An anonymous reader quotes a report from Ars Technica: You can now reply to an email just like it's an instant messaging chat, tacking on a "crying laughing" emoji to an email instead of replying. Google has a whole support article detailing the new feature, which allows you to "express yourself and quickly respond to emails with emojis." Like a messaging app, a row of emoji reaction counts will appear below your email now, and other people on the thread can tap to add to the reaction count. Currently, it's only on the Android Gmail app, but it's presumably coming to other Gmail clients.
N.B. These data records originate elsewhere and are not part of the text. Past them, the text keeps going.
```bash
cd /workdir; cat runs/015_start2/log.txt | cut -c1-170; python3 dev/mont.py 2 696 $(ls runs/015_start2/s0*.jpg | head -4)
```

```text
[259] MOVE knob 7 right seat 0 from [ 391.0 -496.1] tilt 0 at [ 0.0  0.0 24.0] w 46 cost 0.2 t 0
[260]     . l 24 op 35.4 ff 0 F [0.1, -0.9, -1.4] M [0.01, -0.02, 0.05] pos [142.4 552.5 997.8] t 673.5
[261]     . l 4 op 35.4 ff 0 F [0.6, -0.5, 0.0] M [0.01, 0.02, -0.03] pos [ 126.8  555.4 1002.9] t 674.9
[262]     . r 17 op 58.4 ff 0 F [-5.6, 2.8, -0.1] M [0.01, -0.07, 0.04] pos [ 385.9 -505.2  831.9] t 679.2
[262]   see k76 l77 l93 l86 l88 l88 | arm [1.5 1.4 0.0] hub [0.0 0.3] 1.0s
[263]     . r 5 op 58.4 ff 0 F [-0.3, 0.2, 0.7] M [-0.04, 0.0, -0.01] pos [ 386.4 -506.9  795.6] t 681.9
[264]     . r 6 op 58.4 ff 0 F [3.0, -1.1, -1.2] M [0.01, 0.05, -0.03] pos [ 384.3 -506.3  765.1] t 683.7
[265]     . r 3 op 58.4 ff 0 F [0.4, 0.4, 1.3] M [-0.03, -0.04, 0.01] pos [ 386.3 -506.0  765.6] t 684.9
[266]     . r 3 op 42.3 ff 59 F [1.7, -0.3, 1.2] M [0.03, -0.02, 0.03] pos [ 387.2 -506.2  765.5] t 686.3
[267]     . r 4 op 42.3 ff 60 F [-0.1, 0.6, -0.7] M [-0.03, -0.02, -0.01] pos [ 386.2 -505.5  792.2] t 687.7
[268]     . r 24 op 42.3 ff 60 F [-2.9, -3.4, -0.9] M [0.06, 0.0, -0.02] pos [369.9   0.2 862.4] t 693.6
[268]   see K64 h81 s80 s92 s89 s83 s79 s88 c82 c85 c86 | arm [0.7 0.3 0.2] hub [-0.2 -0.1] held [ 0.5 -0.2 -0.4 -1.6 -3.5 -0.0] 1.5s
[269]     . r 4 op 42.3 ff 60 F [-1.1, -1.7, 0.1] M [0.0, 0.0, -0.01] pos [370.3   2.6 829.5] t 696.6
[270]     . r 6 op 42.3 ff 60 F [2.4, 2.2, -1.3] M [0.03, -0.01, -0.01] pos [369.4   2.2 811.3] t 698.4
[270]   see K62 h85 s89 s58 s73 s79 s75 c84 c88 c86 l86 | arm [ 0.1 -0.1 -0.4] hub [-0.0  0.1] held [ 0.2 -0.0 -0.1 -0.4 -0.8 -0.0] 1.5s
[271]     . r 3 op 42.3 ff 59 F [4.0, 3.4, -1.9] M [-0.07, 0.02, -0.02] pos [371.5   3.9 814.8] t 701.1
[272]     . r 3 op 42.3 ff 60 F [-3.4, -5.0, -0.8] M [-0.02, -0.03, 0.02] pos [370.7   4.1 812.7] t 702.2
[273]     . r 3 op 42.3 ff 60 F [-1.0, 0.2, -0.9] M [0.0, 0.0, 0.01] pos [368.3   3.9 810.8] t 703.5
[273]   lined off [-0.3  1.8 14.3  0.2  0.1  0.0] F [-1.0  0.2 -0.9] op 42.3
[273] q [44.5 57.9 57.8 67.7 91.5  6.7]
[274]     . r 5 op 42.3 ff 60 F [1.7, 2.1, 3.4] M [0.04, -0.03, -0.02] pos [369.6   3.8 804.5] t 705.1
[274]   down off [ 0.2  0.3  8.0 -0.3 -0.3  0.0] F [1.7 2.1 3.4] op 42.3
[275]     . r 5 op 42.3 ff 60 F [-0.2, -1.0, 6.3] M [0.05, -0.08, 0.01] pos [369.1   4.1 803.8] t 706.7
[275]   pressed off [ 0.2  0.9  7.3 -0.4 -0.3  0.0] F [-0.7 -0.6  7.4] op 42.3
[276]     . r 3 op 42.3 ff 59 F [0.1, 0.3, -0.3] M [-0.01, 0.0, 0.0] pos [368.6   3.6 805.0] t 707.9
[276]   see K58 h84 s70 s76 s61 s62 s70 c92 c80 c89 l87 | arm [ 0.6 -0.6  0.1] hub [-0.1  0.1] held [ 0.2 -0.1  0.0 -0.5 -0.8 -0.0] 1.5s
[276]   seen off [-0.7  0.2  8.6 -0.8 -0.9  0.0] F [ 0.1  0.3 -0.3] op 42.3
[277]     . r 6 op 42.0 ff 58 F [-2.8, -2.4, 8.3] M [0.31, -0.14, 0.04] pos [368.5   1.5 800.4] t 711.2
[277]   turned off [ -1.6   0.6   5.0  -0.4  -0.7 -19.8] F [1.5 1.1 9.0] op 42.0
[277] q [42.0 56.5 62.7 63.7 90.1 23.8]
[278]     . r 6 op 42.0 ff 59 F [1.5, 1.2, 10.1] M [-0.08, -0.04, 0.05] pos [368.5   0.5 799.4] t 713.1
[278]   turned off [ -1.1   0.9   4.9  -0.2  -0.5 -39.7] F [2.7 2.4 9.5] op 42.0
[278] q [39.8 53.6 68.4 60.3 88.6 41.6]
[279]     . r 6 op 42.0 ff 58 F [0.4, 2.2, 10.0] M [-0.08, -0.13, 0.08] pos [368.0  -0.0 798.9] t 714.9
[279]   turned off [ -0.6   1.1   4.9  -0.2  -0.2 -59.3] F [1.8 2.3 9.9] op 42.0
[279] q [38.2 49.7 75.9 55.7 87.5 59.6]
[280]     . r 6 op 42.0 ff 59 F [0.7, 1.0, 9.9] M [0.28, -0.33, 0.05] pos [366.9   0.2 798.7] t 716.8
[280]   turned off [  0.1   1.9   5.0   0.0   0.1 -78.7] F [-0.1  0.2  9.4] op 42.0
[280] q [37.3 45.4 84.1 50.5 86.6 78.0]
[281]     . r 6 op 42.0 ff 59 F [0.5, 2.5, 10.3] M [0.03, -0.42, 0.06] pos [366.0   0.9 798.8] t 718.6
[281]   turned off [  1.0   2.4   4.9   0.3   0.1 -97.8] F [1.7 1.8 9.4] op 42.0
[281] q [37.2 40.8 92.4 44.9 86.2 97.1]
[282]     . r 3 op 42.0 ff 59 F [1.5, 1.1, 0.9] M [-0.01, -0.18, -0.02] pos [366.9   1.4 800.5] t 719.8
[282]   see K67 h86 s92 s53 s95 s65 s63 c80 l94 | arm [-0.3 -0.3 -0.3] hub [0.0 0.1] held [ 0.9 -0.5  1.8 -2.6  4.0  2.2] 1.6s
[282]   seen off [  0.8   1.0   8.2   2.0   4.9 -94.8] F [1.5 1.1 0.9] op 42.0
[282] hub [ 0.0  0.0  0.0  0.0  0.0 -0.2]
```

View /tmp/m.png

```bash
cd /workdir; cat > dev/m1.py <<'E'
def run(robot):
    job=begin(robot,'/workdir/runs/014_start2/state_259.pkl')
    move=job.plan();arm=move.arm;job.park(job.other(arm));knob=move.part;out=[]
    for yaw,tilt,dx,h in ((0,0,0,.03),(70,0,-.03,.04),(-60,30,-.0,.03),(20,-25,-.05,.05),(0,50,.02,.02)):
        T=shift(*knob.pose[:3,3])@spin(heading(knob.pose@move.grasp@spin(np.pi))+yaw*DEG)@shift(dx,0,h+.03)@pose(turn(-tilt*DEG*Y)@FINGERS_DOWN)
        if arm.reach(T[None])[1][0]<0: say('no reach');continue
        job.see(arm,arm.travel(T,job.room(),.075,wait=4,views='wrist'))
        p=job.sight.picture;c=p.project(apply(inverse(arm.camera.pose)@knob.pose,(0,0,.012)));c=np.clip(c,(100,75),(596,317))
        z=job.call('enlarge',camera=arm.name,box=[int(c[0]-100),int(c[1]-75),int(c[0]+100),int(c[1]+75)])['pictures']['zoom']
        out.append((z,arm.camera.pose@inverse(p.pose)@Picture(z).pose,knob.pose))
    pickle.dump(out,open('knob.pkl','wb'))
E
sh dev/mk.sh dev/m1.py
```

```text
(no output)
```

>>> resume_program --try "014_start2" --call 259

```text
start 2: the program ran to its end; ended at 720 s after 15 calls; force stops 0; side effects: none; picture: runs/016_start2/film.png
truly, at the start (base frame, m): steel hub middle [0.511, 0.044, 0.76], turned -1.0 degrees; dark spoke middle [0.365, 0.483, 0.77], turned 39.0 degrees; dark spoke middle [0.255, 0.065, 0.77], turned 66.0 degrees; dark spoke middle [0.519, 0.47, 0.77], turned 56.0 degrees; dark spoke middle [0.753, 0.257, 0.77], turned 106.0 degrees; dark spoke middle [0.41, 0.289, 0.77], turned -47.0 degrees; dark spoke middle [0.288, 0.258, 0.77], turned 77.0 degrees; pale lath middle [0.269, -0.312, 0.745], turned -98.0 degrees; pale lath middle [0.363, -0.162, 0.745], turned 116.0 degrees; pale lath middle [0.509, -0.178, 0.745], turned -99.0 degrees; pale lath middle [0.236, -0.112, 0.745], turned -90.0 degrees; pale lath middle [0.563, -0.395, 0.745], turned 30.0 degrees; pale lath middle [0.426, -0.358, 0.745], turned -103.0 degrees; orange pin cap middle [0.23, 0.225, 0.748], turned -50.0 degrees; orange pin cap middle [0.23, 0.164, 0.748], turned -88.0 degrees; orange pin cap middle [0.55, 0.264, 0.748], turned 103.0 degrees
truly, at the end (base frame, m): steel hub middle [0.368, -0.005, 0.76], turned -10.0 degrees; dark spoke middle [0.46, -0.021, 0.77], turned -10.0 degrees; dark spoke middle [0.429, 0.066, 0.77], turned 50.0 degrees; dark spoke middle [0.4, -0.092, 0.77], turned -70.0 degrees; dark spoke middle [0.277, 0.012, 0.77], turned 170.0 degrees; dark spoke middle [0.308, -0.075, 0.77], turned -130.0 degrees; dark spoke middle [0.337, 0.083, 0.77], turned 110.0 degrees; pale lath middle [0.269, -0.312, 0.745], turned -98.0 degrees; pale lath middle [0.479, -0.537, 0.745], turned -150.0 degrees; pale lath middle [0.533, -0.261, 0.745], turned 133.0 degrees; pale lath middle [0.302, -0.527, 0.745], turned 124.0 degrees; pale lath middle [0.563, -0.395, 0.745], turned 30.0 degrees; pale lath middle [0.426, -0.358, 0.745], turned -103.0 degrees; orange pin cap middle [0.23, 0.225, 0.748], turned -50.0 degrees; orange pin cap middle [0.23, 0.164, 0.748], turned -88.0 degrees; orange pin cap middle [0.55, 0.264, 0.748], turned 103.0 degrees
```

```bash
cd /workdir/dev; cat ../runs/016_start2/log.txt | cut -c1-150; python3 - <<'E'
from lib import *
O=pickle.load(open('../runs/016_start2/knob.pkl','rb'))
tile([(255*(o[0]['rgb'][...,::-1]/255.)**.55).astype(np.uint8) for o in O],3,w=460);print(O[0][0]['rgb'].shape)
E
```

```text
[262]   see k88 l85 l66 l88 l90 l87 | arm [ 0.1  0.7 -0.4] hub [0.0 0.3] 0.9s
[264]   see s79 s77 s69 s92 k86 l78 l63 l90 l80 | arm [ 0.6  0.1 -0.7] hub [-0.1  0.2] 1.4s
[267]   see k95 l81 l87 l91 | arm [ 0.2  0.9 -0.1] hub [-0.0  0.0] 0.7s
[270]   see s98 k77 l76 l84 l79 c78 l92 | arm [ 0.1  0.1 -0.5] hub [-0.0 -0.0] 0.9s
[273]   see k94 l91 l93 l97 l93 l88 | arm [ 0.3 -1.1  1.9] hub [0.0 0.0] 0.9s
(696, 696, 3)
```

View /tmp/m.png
Of course, email is from the 1970s and does not natively support emoji reactions. That makes this a Gmail-proprietary feature, which is a problem for federated emails that are expected to work with a million different clients and providers. If you send an emoji reaction and someone on the email chain is not using an official Gmail client, they will get a new, additional email containing your singular reactive emoji. Google is not messing with the email standard, so people not using Gmail will be the most affected.

Another weird quirk is that because emoji reactions are just emails (that Gmail sends to other clients and hides for itself), any emoji reactions you send can't be taken back. There's only Gmail's "Undo send" feature for taking back reactions, which delays sending emails for about 30 seconds, so you can second-guess yourself. After that, you're creating a permanent emoji reaction paper trail. [...] If the idea of emoji reactions to email has you selecting the puke emoji, as far as we can tell, there's no way to just turn this off.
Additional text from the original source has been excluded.